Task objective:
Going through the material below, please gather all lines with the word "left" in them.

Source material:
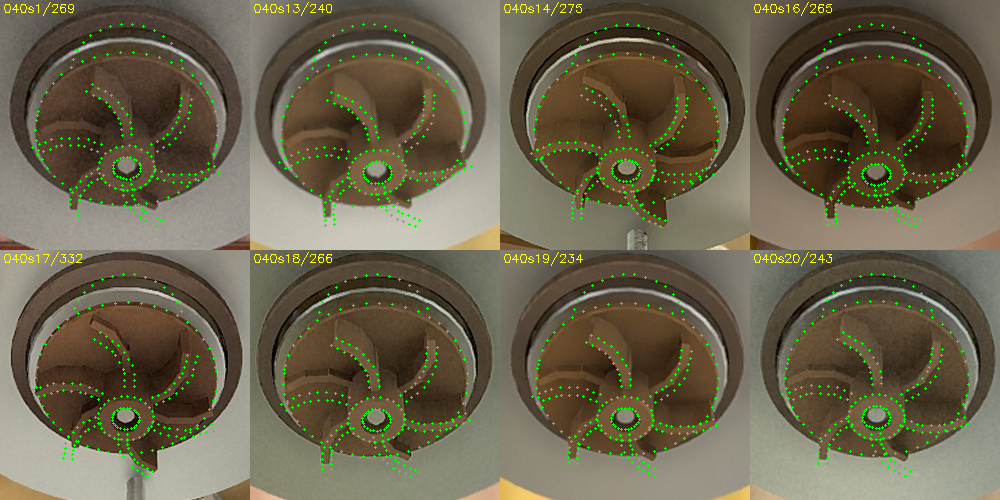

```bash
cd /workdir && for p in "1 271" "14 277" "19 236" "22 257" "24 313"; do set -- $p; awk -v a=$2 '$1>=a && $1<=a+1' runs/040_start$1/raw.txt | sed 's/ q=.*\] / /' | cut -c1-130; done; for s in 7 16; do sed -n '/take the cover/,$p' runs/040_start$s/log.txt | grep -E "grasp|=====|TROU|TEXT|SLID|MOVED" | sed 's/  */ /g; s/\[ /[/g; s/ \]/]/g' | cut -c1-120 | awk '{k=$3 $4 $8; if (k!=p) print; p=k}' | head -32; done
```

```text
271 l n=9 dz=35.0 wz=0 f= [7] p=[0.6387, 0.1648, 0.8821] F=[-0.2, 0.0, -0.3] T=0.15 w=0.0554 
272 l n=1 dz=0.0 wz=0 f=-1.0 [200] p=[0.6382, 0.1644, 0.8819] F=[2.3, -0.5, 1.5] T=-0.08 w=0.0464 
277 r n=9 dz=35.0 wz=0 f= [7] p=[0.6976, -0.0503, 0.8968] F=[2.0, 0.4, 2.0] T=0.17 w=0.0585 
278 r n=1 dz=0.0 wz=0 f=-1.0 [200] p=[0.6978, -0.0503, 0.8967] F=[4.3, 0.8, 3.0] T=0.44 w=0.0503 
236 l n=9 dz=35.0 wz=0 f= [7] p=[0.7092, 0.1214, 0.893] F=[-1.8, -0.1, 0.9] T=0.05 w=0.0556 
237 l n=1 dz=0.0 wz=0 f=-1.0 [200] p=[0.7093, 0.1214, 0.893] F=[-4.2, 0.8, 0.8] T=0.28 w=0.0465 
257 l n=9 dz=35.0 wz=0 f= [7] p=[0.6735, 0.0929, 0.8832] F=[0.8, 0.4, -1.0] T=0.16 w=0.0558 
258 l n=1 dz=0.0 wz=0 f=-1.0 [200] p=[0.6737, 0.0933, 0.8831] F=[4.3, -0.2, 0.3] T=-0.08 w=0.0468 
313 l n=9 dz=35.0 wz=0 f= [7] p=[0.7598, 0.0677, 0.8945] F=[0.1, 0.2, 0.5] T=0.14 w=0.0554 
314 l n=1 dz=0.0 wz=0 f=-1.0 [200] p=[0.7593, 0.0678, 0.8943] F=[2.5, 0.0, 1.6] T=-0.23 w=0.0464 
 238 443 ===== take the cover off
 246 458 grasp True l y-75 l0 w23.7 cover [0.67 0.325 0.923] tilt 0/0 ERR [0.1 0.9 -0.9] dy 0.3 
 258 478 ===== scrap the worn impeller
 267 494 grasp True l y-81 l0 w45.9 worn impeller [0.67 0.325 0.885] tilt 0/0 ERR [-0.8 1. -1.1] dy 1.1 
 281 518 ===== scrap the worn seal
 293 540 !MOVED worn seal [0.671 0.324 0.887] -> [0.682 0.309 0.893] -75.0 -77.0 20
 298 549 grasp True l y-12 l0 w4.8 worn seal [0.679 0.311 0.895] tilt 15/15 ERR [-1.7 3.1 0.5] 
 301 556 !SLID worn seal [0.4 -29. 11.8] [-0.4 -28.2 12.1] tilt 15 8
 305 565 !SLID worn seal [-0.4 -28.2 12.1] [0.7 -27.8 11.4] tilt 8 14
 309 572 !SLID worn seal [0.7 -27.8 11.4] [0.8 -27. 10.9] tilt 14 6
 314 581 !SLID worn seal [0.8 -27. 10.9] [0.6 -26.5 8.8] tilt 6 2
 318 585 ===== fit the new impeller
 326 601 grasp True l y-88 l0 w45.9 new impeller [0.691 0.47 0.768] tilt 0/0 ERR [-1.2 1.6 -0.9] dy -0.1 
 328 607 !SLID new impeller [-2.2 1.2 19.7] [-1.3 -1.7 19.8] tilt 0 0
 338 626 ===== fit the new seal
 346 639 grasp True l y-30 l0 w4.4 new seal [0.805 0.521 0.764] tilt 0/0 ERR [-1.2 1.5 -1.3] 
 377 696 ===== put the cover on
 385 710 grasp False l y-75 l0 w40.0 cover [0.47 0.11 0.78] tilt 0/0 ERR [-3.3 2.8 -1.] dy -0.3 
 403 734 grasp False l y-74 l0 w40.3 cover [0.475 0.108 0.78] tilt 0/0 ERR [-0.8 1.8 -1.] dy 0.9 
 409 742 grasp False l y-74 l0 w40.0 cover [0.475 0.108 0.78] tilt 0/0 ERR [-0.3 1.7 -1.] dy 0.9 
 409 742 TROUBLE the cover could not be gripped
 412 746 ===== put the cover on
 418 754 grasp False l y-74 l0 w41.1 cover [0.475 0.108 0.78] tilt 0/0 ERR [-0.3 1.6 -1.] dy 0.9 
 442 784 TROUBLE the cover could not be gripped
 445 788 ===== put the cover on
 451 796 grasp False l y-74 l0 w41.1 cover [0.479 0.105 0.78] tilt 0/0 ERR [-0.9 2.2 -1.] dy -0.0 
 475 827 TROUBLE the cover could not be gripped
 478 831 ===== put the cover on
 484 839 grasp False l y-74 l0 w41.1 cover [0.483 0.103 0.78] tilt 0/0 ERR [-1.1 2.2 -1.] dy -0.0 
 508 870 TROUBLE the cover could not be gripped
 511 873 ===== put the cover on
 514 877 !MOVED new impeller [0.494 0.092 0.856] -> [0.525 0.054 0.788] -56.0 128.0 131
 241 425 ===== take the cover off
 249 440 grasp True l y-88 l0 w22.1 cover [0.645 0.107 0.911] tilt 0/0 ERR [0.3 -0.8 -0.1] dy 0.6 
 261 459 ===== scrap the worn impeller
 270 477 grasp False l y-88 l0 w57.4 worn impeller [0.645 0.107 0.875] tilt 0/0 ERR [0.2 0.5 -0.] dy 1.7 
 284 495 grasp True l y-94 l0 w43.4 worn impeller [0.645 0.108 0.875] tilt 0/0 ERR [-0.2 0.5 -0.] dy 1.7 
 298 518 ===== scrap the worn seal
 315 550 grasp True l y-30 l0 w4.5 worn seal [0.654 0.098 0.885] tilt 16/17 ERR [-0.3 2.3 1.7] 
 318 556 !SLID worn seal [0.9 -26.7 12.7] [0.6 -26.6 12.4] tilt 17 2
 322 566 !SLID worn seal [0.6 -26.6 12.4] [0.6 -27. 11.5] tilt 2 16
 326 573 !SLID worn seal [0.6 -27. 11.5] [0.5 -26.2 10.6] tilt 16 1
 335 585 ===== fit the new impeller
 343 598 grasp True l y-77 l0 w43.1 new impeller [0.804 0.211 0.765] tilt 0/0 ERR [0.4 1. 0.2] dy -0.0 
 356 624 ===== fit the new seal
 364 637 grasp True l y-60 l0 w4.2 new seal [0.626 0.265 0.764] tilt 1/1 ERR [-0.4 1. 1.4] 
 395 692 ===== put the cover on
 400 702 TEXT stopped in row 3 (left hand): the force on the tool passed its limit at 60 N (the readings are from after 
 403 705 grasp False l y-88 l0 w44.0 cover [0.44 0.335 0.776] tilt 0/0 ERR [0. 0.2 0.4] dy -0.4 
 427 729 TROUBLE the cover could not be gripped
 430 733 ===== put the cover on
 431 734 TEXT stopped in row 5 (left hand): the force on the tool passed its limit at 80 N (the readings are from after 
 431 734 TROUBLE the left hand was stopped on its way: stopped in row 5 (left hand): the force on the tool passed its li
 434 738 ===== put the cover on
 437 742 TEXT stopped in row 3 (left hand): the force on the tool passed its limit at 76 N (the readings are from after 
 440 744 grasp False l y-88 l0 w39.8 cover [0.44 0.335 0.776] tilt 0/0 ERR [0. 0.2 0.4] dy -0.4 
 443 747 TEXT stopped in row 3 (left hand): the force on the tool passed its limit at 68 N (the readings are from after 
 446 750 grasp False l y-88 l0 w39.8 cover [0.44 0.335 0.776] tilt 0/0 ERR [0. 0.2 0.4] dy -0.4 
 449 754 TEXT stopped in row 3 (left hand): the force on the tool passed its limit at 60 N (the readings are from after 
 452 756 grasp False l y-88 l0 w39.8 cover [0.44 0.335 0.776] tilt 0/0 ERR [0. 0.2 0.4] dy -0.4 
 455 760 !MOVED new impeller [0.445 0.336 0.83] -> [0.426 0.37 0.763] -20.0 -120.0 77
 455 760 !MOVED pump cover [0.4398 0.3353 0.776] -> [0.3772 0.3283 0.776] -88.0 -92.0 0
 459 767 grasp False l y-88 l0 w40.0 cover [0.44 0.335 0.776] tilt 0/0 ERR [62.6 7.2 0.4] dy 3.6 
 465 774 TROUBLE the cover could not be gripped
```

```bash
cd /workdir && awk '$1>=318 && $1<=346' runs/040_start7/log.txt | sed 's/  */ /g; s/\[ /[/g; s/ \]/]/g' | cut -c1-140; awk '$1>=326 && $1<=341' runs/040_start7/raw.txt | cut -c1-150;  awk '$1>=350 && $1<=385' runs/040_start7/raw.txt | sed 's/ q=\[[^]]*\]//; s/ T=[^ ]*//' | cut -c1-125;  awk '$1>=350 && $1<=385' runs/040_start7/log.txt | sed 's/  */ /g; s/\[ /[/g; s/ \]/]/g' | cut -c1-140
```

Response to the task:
 400 702 TEXT stopped in row 3 (left hand): the force on the tool passed its limit at 60 N (the readings are from after 
 431 734 TEXT stopped in row 5 (left hand): the force on the tool passed its limit at 80 N (the readings are from after 
 431 734 TROUBLE the left hand was stopped on its way: stopped in row 5 (left hand): the force on the tool passed its li
 437 742 TEXT stopped in row 3 (left hand): the force on the tool passed its limit at 76 N (the readings are from after 
 443 747 TEXT stopped in row 3 (left hand): the force on the tool passed its limit at 68 N (the readings are from after 
 449 754 TEXT stopped in row 3 (left hand): the force on the tool passed its limit at 60 N (the readings are from after 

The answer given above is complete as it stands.